Much more here with links :
Given the fines and firings resulting from such breaches this seems like a very timely article!
Second we have:
Thursday, May 14, 2009
VA Project To Mine EHR Data To Study Efficacy of Treatments
A new nationwide initiative will allow researchers to mine data from electronic health records at the Department of Veterans Affairs to study treatment efficacy, the Salt Lake City Deseret News reports.
The $10 million, four-year project -- called the Consortium for Healthcare Informatics Research -- will be led and coordinated by physicians from the VA Hospital in Salt Lake City. Investigators from California, Connecticut, Florida, Indiana, Massachusetts, Oregon, Pennsylvania and Tennessee also will collaborate on the research.
The initiative will focus on addressing post-traumatic stress disorder and methicillin-resistant Staphylococcus aureus infections, or MRSA.
Much more here:
The second core benefit set of the EHR is to be a source of data that can be ethically mined for clinical research. But you need to have operational EHRs first! We have a way to go on the first before the secondary and crucial benefits can flow.
Third we have:
Three more early adopters for Lorenzo
19 May 2009
Kettering General Hospital NHS Foundation Trust has confirmed it will be the next acute site to implement Lorenzo.
The trust told E-Health Insider that it had become an early adopter site for the iSoft patient administration system, as part of the National Programme for IT in the NHS.
A primary care trust and a mental health services trust have also committed to deploying Lorenzo, which is currently being used on a limited scale by two acute trusts and one PCT.
NHS Bury’s Informatics Plan says NHS Bury and Pennine Care NHS Foundation Trust will move from iSoft's iPM to Lorenzo Regional Care. The plan also says that Pennine Acute Hospitals NHS Trust will implement Lorenzo.
Reporting continues here:
http://www.e-health-insider.com/news/4848/three_more_early_adopters_for_lorenzo
It seems the roll out is slowly picking up pace. A good thing for the NHS (and shareholders of which I am one!)
Fourth we have:
Mental illness and behavorial health challanges, electronic medical records
May 16, 2009
MADISON - The complexities of mental illness and behavioral health and their stigmas present unique challenges to the use of electronic medical records (EMR) by psychiatrists, says a national expert on the subject at the recent Digital Healthcare Conference in Madison. An EMR system developed by a team lead by Dr. Ken Gersing is improving the care received by patients at the 25 institutions across the country where it is deployed.
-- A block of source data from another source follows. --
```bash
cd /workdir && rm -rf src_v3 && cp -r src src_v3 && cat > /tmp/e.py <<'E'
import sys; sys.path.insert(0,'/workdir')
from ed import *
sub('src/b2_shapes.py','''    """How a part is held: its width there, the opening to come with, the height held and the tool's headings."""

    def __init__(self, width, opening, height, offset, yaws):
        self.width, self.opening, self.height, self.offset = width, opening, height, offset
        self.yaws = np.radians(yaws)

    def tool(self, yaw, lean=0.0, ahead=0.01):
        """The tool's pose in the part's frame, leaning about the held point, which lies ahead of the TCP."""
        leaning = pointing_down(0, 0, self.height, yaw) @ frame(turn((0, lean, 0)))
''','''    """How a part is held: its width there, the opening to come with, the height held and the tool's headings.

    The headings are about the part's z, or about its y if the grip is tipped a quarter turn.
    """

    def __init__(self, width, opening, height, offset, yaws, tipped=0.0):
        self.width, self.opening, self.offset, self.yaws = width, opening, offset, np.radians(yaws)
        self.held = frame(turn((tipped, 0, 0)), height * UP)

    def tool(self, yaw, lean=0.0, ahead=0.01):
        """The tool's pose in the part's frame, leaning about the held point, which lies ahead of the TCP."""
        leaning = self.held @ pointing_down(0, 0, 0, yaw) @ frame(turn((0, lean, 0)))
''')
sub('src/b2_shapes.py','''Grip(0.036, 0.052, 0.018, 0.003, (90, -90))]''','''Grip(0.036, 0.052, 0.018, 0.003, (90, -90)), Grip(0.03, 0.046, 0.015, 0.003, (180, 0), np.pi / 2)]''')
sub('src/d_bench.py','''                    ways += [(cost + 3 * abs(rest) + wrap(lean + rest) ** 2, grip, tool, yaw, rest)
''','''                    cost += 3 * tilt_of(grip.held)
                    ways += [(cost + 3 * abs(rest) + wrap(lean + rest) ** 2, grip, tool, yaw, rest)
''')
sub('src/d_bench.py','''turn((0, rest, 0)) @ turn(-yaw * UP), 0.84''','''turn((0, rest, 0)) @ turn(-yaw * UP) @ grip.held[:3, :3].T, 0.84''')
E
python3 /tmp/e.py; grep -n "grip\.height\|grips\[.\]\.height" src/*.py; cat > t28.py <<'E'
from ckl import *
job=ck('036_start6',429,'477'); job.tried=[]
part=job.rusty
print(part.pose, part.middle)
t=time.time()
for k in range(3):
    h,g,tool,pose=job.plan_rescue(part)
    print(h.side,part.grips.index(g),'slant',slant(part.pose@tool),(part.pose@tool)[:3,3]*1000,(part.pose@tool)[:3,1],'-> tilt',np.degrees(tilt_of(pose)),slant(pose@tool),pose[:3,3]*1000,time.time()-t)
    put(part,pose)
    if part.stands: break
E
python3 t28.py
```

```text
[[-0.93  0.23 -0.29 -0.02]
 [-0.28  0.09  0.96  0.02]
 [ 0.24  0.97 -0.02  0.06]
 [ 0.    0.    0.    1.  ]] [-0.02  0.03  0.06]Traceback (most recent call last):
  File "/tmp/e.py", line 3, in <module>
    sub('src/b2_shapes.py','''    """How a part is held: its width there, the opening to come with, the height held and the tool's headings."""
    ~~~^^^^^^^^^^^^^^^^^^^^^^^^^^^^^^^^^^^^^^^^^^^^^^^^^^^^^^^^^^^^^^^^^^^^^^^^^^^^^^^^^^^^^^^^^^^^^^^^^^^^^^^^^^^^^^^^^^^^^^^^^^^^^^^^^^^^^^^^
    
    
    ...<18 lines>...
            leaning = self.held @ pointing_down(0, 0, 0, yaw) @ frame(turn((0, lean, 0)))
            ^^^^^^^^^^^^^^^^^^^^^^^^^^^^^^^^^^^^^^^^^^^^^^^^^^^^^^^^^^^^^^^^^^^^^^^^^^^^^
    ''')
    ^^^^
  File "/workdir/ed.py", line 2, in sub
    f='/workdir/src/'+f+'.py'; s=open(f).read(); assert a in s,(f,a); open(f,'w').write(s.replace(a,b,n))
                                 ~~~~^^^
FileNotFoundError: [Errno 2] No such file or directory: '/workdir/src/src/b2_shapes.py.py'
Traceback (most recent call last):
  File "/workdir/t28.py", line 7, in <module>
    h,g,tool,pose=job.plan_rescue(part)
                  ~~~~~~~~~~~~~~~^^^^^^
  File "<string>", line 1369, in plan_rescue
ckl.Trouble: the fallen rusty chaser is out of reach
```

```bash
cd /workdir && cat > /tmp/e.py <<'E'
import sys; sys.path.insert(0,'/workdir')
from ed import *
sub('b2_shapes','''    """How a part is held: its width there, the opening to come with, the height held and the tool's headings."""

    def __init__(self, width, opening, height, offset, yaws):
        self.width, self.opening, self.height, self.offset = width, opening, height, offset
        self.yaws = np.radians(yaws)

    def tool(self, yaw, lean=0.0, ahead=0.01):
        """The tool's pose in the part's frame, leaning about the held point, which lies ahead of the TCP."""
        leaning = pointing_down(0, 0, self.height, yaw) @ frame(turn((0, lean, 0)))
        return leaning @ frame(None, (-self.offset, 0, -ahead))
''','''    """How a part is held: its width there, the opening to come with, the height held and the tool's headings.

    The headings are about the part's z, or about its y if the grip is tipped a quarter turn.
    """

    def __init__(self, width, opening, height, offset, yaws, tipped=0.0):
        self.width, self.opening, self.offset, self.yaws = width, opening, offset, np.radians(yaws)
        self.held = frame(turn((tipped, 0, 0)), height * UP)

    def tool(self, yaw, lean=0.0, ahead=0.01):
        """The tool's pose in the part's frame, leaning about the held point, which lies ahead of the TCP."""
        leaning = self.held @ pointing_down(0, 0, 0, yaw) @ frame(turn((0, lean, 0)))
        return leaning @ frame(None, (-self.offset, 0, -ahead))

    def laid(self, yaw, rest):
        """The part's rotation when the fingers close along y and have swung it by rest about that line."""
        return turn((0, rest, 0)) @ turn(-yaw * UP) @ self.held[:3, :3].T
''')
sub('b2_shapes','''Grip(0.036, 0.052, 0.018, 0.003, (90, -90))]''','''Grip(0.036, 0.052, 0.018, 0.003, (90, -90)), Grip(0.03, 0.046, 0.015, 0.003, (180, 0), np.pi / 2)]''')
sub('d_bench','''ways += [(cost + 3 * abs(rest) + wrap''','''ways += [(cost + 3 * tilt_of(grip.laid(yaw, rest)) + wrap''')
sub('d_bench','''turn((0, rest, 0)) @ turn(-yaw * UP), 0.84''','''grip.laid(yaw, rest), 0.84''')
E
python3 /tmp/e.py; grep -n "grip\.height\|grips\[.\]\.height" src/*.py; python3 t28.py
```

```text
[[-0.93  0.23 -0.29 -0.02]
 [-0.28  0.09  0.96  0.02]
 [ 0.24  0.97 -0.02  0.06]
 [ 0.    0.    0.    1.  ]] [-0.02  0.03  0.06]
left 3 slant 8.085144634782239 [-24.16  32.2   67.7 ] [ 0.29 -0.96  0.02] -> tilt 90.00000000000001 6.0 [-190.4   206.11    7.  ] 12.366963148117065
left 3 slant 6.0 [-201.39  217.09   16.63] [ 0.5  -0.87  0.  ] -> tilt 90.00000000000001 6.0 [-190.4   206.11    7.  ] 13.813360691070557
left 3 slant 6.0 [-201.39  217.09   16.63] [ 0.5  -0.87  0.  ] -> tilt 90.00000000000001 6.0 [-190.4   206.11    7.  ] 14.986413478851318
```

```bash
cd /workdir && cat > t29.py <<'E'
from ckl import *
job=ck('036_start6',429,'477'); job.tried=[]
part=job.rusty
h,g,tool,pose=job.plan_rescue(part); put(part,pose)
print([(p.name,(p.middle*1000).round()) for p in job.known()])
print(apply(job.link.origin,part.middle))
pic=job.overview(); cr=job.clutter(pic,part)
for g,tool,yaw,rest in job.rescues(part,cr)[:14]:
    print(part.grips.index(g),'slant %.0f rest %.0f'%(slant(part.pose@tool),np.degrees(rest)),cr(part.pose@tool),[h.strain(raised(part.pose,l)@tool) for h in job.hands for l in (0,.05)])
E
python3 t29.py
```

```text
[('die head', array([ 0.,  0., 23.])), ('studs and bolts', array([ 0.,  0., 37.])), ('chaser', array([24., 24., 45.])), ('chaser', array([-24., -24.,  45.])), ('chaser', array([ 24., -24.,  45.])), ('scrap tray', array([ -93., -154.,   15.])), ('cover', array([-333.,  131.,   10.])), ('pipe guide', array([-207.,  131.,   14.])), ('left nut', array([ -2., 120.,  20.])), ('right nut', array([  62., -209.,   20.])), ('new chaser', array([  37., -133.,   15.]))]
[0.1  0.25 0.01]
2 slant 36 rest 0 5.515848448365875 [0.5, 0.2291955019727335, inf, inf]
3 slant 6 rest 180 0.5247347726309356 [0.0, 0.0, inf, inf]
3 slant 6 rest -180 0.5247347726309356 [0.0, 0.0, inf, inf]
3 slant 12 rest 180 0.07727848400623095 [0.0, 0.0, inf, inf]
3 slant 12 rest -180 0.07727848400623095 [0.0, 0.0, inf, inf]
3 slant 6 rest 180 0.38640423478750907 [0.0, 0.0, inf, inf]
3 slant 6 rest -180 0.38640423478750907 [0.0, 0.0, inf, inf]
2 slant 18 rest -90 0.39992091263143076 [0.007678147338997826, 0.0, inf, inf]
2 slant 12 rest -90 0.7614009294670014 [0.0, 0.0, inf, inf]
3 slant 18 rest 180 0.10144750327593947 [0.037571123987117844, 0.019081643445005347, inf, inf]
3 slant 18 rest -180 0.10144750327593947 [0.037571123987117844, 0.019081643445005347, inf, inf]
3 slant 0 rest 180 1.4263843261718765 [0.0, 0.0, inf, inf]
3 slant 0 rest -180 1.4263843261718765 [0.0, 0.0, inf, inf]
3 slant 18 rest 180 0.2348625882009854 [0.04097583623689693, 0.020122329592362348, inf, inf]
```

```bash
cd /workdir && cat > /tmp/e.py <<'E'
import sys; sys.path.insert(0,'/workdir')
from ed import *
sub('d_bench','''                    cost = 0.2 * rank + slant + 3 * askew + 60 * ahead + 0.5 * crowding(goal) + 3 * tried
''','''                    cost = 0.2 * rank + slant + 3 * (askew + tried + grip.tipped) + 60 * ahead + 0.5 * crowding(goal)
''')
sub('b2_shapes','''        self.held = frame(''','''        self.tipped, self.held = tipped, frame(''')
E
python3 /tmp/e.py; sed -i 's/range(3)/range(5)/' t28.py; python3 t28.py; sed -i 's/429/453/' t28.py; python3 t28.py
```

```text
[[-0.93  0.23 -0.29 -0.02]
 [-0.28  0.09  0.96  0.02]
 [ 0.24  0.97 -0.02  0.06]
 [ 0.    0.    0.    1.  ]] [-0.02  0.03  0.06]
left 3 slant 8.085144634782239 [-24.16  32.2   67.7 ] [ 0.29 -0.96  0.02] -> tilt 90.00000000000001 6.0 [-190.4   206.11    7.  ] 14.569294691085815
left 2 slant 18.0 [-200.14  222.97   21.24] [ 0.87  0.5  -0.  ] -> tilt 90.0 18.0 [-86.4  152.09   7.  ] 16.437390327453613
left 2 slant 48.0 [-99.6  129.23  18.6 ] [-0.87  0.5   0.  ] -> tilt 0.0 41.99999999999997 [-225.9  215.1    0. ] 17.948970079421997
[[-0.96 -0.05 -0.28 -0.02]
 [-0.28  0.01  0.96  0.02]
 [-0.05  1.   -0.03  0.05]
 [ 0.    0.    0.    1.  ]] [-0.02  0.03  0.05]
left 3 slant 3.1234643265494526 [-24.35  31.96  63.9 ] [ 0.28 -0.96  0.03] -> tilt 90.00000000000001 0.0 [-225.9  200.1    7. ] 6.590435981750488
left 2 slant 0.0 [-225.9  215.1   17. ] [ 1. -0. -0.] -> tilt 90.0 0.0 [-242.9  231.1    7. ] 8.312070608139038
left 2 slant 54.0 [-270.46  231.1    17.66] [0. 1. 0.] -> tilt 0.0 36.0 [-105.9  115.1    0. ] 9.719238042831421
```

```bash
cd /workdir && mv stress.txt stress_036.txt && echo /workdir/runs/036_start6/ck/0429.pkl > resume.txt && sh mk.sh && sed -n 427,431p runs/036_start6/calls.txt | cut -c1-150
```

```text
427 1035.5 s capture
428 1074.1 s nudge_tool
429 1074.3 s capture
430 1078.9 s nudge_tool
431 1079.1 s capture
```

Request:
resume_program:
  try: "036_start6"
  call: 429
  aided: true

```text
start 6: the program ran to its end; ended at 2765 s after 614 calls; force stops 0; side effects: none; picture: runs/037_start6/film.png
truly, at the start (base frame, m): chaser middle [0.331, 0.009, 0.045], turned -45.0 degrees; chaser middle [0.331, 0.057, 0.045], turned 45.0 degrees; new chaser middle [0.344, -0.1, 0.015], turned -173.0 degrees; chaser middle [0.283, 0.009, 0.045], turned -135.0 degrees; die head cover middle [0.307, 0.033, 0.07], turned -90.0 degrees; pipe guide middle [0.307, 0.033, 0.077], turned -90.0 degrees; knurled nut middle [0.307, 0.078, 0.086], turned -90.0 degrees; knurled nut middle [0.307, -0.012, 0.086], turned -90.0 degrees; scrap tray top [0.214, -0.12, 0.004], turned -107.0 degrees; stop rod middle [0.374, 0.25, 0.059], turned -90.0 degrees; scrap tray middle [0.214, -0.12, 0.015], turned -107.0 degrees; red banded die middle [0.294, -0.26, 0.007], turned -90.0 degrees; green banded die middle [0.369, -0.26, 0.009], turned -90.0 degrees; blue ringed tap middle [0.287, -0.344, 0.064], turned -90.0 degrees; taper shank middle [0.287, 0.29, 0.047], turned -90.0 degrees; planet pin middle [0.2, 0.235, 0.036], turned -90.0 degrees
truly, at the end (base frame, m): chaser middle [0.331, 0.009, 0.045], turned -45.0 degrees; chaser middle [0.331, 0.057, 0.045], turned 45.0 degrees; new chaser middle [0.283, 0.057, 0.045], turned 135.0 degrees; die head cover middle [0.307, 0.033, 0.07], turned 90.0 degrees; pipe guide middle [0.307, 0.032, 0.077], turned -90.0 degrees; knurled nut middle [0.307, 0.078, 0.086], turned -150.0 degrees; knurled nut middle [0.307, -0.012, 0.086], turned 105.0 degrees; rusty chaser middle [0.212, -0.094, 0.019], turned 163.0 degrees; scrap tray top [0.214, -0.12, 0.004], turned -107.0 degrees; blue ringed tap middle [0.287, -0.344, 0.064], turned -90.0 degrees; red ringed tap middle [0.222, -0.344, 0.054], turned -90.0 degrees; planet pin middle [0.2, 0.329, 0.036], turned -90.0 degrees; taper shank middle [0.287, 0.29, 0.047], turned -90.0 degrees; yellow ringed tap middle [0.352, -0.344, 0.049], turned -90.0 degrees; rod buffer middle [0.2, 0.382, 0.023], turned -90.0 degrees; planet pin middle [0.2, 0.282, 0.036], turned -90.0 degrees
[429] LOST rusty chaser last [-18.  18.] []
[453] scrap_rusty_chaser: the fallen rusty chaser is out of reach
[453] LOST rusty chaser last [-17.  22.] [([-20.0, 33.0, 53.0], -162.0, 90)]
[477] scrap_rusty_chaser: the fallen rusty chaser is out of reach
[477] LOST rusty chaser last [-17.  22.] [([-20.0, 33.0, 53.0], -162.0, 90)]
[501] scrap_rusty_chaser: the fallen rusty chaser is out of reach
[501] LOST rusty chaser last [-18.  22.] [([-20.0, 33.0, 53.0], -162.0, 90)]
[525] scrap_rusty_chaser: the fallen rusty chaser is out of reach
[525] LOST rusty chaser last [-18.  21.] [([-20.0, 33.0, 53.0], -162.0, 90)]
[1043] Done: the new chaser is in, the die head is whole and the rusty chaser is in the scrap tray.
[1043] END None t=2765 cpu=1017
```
Dr. Gersing, director of clinical information services for the Department of Psychiatry at Duke University Medical System, says that the difficulty in managing mental illness begins with the trouble that health care professionals have in identified the scope of the problem.
“It is really hard to get good numbers about the prevalence of mental illness,” Gersing says.
According to Dr. Gersing, a 1993 study estimated that roughly 28 percent of Americans have a mental or addictive disorder. He believes the percentage of Americans afflicted with mental illness lies closer to 20 percent. One-third of primary care visits concern mental health, and the majority of mental health patients, 54 percent receive their care through primary care providers.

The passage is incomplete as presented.